Надо было бы и Лилечке этакую няньку найти.
Да где ее в столице возьмешь?
– Идемте, – Тадеуш перелез через ограду сам, прокляв то мгновенье, когда поддался на уговоры управляющего и не стал магическую заслону ставить.
Места тихие.
И батюшка ваш никогда-то…
…батюшка к лесу хаживал. Самолично носил что молоко свежее в крынке, что испеченный хлеб, густо солью посыпанный.
Мысль опалила.
– Да не стойте вы, – барон заспешил к дому. Как же он, глупый, поверил, что именно там, в столице, знают правду? Как позволил себя ослепить, одурманить… надо было с самого начала, с первого дня, как вернулся, как переступил порог родного дома, к лесу наведаться.
Поклониться.
Поделиться кровью, возобновляя старую связь. Тогда, глядишь, и не позволил бы лес Лилечке потеряться. Потешил бы, побаловал бабочками да каменьями, которые некогда Тадеуш приносил домой, потому как были они чудо, до чего хороши, а после уж и вернул бы к дому.
Виноват.
Сам во всем виноват.
– Погодите, так мы что, их искать не станем? – Дурбин нахмурился и оглянулся.
Донельзя раздражающий человек. Но целитель и вправду неплохой, несмотря на всю свою придурь, которую Аннушка почему-то полагала явным свидетельством тонкости натуры.
– Можете попробовать, – отозвался второй маг, имя которого выскользнуло у Тадеуша из головы. Вот ведь, вроде и представлялся, и на память-то он никогда прежде не жаловался, а поди ж ты, взяло и выскользнуло.
Лес упреждающе зашумел.
Пробовать целитель не стал, лишь нервно повел плечом и оглянулся.
– И все-таки я настаиваю…
Узнать, на чем именно он настаивал, Тадеушу не удалось. Он, перейдя на бег, думал лишь о том, как скорее оказаться бы на кухне, а уже там, раздраженный, взбудораженный, разогнал прислугу. Молоко, слава всем Богам, отыскалось, равно как и хлеб. И он, подхватив кувшин одной рукой, а огромную голову хлеба другой, поспешил обратно, к ограде, к старенькой калитке, которая стала еще старше.
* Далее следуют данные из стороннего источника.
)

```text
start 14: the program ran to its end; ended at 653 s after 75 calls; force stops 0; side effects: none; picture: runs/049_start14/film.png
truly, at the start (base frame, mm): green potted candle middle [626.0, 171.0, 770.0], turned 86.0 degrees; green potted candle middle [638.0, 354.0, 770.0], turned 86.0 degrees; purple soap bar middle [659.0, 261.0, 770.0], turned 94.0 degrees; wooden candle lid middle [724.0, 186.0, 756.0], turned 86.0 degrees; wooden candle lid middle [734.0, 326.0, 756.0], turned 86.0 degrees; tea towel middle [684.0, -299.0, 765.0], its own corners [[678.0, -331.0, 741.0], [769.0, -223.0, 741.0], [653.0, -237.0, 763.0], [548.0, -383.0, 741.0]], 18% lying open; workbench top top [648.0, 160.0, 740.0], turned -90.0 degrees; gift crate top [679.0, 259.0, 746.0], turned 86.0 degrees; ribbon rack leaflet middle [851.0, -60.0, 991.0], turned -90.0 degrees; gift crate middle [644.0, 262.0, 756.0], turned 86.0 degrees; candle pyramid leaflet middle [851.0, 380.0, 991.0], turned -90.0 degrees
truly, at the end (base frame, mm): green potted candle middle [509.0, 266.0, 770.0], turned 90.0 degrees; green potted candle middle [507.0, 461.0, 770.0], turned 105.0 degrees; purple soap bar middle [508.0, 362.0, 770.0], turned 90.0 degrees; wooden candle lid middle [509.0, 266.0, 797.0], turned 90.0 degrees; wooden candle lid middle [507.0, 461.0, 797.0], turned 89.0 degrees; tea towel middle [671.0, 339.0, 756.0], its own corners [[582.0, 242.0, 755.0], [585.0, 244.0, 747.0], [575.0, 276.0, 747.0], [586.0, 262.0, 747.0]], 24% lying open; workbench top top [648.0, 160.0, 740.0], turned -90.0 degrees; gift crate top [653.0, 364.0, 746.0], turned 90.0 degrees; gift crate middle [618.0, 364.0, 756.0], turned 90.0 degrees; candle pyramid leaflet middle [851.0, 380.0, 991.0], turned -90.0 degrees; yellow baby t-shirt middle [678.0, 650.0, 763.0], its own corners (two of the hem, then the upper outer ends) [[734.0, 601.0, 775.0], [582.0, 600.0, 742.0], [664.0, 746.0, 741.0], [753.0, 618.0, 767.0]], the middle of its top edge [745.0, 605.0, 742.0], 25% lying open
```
Она вовсе просела, погрузившись во мхи и травы, перекосилась и, перехваченная грязною веревочкой, гляделась жалко. А вот лес подошел ближе.
Кажется.
Во всяком случае, Тадеуш помнил, что прежде меж ним и калиткой оставалась полоса сухой травы и еще овраг, который и считался границей. Ныне лес подобрался к самой ограде. Тонкие стебли кустов приникли к ней, норовя пролезть меж прутьями, и уже за ними потянулась молодая поросль.
Пускай.
– Я… – Тадеуш откашлялся, надеясь, что голос его будет слышен. И лес загомонил, закачался, зашелестел, приветствуя старого приятеля, и вместе с тем упрекая его за забывчивость. – Я вернулся.
Он знал, что маги неотступно следуют по пятам.
И что смотрят на него.
И что маги эти лесу неприятны, но он потерпит. Он рад возвращению Тадеуша. Он ждал. Он помнил и игры их, и беседы, и камушков приготовил, чтобы порадовать.